The question of whether Catholic politicians whose policies conflict with church teaching should be denied Communion grabbed attention during the 2004 U.S. presidential campaign, when St. Louis Archbishop Raymond Burke said he would deny the Eucharist to Democratic presidential nominee John Kerry, a Catholic who supports abortion rights.

Benedict wrote that public witness to one's faith was especially required of politicians who decide matters such as abortion, euthanasia, "the family built upon marriage between a man and a woman ... and the promotion of the common good in all its values."

"These values are not negotiable. Consequently Catholic politicians and legislators, conscious of their grave responsibility before society, must feel particularly bound, on the basis of a properly formed conscience, to introduce and support laws inspired by values grounded in human nature," Benedict wrote.

He indicated he was leaving the matter of wayward Catholic politicians to local bishops.

"Bishops are bound to reaffirm constantly these values as part of their responsibility to the flock entrusted to them," the pope said.

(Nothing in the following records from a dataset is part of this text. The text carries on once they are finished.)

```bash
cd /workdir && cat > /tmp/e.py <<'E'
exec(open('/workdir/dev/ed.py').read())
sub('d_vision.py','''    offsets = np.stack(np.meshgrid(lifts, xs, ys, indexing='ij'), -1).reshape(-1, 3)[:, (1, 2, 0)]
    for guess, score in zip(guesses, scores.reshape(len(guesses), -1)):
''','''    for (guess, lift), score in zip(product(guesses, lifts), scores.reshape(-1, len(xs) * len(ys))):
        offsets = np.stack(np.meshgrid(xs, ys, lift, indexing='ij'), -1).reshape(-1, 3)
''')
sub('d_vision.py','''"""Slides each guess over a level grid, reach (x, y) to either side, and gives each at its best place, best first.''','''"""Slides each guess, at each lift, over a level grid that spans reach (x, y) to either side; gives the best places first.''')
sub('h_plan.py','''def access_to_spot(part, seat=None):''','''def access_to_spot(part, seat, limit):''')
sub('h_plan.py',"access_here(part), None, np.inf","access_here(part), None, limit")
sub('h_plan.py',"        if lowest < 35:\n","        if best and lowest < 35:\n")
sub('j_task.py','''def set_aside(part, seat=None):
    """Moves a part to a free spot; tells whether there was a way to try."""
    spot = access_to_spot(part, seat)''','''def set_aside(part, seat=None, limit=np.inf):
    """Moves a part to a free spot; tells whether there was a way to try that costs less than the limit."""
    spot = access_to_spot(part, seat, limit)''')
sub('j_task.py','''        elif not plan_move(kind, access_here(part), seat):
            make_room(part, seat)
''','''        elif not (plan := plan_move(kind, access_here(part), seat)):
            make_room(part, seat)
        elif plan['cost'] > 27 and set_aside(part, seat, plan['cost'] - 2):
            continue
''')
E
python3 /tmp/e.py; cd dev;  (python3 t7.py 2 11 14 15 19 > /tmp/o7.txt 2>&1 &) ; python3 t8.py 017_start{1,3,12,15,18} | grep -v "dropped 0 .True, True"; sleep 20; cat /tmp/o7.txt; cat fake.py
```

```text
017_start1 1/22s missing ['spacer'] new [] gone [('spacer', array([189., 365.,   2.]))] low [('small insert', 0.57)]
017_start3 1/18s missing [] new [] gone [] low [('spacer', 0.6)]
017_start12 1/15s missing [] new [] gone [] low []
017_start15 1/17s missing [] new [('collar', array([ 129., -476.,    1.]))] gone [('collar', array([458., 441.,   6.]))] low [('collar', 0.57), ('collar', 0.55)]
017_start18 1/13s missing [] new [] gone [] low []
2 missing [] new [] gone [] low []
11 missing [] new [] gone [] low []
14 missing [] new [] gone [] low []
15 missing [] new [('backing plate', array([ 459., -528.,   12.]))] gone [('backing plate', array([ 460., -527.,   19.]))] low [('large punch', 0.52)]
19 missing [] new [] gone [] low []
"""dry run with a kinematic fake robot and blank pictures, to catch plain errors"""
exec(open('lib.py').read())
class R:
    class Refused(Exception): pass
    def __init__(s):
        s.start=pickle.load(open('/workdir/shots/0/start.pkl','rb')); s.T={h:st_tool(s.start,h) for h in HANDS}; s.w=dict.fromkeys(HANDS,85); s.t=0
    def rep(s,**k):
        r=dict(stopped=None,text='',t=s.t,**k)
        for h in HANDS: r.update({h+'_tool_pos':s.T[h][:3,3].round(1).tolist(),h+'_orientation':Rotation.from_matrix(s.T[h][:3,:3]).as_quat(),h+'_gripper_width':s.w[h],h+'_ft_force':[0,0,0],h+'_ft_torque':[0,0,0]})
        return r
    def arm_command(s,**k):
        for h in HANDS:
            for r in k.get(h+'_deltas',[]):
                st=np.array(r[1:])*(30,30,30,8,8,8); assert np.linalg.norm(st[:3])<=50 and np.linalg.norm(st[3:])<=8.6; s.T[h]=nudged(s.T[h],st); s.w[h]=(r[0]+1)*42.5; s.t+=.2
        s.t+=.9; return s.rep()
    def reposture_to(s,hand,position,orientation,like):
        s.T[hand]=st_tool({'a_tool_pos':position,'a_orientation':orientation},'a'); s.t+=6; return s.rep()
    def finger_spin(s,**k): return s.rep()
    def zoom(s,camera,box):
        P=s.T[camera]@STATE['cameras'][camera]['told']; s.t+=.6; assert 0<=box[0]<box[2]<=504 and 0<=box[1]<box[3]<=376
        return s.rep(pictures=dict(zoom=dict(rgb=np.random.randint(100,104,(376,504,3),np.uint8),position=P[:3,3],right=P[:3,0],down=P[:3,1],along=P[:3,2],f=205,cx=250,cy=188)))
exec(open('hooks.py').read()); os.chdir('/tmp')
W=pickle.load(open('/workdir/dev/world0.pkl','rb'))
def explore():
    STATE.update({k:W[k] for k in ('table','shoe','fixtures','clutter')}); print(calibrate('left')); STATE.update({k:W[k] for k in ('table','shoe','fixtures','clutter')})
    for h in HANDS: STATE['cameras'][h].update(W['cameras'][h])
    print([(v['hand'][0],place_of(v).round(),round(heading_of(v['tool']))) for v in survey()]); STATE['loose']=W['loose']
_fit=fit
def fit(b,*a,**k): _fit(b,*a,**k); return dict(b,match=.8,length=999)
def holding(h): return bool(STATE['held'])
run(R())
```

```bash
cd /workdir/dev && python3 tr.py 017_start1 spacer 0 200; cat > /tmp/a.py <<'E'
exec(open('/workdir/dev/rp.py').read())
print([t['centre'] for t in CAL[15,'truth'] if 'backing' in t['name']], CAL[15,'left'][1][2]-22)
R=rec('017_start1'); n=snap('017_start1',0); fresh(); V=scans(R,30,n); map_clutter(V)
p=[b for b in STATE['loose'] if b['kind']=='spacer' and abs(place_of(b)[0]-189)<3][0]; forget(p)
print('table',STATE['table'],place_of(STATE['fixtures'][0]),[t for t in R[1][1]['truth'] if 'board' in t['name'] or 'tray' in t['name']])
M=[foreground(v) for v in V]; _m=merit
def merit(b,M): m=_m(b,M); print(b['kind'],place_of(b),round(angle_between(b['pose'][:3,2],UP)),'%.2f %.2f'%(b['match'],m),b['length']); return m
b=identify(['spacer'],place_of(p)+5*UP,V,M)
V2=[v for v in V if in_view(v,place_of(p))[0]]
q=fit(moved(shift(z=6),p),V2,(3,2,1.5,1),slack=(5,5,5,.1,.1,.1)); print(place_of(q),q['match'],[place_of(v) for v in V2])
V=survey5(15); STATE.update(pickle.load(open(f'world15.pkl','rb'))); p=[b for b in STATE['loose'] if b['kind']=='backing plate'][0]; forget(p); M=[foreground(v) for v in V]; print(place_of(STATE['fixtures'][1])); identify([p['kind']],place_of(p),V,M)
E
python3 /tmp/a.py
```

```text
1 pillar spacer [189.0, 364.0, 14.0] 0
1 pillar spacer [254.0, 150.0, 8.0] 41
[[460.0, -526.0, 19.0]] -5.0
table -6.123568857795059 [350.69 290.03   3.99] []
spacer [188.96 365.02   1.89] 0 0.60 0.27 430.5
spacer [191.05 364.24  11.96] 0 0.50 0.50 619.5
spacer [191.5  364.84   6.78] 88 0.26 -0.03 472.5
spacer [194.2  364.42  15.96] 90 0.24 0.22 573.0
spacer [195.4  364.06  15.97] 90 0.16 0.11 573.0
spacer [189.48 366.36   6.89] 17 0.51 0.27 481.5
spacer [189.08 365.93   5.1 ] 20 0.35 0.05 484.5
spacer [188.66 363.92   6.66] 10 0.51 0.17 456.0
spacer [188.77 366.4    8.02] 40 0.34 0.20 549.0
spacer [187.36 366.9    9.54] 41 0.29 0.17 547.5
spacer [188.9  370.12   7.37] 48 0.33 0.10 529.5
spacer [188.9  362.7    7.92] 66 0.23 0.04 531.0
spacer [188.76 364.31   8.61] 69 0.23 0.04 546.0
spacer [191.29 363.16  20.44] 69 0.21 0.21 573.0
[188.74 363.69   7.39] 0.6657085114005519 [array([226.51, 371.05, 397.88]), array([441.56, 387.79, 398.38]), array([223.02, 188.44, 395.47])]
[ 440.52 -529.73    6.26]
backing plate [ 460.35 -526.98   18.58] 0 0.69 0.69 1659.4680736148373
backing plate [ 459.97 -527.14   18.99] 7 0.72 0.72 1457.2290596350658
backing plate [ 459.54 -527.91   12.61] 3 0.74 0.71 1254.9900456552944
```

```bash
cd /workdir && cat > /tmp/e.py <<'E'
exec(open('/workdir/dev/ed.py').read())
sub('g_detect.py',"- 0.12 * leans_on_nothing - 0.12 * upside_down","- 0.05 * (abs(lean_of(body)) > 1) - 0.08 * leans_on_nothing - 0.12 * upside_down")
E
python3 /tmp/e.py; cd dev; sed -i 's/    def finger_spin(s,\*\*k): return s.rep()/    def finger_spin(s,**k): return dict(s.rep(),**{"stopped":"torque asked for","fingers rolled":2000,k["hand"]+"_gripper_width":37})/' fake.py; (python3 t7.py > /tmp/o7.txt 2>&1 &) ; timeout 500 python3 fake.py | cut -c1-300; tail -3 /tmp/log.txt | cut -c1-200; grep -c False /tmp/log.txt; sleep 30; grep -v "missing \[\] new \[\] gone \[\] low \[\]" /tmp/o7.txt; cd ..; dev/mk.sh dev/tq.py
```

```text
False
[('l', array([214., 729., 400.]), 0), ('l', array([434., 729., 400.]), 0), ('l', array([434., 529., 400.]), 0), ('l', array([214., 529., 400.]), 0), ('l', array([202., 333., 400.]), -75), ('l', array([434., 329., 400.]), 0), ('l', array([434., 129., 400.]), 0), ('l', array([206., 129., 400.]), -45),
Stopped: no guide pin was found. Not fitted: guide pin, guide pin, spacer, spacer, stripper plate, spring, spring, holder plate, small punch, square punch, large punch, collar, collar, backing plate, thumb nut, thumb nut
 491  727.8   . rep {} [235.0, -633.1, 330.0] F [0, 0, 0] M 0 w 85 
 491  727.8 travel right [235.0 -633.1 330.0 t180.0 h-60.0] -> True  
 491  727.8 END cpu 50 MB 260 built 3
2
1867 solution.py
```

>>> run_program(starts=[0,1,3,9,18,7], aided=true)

Referring to Benedict's leaving the matter to bishops, Lisa Sowle Cahill, a theologian at Boston College, said liberals might be "grateful he's not more aggressively insisting that pastoral flexibility be curtailed."

The plight of divorced Catholics who remarry is a concern for many faithful in the United States, where divorce and remarriage are common.

While Benedict acknowledged "the painful situations" of those remarried Catholics, he also reiterated the church's stance that they cannot receive Communion because the church holds they are living in sin if they consummate their new marriages.

The church "encourages these members of the faithful to commit themselves to living their relationship ... as friends, as brother and sister," Benedict said.

Benedict sounded rueful about some of the changes in the Mass since the liberalizing reforms in the 1960s after the Second Vatican Council, including a switch from celebrating Mass in Latin to local languages.

The pope wrote that he agreed with bishops at the 2005 meeting that parts of Masses on international occasions should be celebrated in Latin.

Faithful can be taught to recite the more common prayers in Latin, Benedict wrote.

Lately, on Wednesdays when the pope meets with thousands of pilgrims and tourists, the faithful have been invited to recite the Lord's Prayer in Latin, with the text printed in the audience's program.

The 1960s reforms also inspired some congregations to replace somber hymns with foot-tapping folk music and, in the name of peace, to exchange kisses or energetic hugs during Mass.

"Certainly, as far as the liturgy is concerned, we cannot say that one song is as good as another," wrote Benedict, who plays classical music on the piano.

He suggested the "Gregorian chant be suitably esteemed and employed" at Mass and said gestures of peace should be "restricted to one's immediate neighbors" in the pews.